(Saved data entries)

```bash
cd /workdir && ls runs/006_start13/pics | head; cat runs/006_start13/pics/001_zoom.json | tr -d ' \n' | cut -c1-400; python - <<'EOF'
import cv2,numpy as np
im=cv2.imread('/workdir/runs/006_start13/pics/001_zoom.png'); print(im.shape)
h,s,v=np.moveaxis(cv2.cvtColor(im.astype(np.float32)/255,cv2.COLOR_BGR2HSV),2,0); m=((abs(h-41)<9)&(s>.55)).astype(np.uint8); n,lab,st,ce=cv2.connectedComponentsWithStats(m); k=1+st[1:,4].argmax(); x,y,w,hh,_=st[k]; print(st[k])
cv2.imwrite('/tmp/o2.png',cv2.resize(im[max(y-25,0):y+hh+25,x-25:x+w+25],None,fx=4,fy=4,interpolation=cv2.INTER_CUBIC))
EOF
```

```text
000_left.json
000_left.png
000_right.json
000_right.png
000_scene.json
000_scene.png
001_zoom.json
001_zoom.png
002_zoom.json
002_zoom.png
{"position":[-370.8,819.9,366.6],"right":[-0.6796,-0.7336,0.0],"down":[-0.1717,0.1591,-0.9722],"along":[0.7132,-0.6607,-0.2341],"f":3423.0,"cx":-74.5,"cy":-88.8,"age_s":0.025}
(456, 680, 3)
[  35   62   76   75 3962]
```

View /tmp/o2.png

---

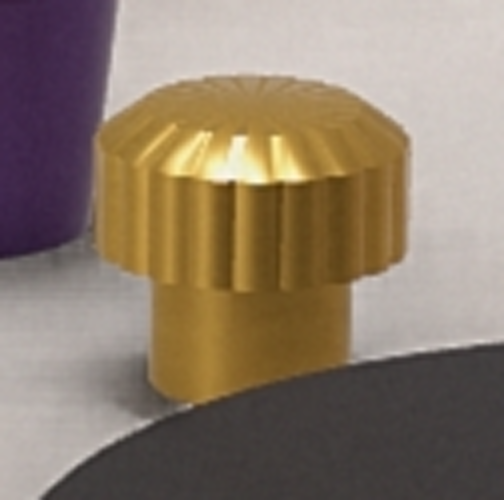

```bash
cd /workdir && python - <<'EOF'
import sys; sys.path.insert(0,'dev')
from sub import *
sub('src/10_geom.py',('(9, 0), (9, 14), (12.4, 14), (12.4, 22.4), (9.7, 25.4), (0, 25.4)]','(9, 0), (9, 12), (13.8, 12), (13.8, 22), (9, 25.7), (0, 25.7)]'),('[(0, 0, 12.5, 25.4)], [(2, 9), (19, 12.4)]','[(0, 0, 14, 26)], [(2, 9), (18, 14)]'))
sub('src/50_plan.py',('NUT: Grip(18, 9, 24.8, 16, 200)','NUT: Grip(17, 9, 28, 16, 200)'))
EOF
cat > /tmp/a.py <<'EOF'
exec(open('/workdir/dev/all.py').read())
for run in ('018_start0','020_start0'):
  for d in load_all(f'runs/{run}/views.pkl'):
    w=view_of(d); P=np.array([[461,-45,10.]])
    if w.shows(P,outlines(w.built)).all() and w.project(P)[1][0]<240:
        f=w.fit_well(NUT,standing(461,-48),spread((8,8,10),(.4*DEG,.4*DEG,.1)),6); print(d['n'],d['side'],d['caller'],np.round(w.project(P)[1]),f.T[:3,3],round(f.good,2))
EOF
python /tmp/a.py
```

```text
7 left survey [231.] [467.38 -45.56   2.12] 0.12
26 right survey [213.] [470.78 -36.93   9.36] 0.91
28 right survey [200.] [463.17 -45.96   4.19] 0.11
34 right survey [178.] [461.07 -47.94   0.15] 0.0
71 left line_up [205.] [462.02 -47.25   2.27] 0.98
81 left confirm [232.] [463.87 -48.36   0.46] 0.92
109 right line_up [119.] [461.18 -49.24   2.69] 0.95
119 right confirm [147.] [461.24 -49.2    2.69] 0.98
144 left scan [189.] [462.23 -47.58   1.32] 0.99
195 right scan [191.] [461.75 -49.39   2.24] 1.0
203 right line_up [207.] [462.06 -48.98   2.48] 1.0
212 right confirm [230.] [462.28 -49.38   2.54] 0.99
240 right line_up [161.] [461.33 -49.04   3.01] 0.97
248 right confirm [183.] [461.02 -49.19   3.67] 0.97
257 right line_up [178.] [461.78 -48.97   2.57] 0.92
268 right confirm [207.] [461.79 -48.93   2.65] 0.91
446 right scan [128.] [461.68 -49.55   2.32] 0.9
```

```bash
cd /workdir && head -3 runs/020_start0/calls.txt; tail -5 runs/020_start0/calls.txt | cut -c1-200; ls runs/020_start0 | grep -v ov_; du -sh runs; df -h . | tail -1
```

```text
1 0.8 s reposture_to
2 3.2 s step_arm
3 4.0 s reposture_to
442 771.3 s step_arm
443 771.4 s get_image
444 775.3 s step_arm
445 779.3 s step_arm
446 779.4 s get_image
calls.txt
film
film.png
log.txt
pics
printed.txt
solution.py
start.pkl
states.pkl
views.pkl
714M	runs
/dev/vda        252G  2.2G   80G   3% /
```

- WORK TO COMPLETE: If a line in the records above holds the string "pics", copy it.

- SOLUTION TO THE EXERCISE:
cd /workdir && ls runs/006_start13/pics | head; cat runs/006_start13/pics/001_zoom.json | tr -d ' \n' | cut -c1-400; python - <<'EOF'
im=cv2.imread('/workdir/runs/006_start13/pics/001_zoom.png'); print(im.shape)
pics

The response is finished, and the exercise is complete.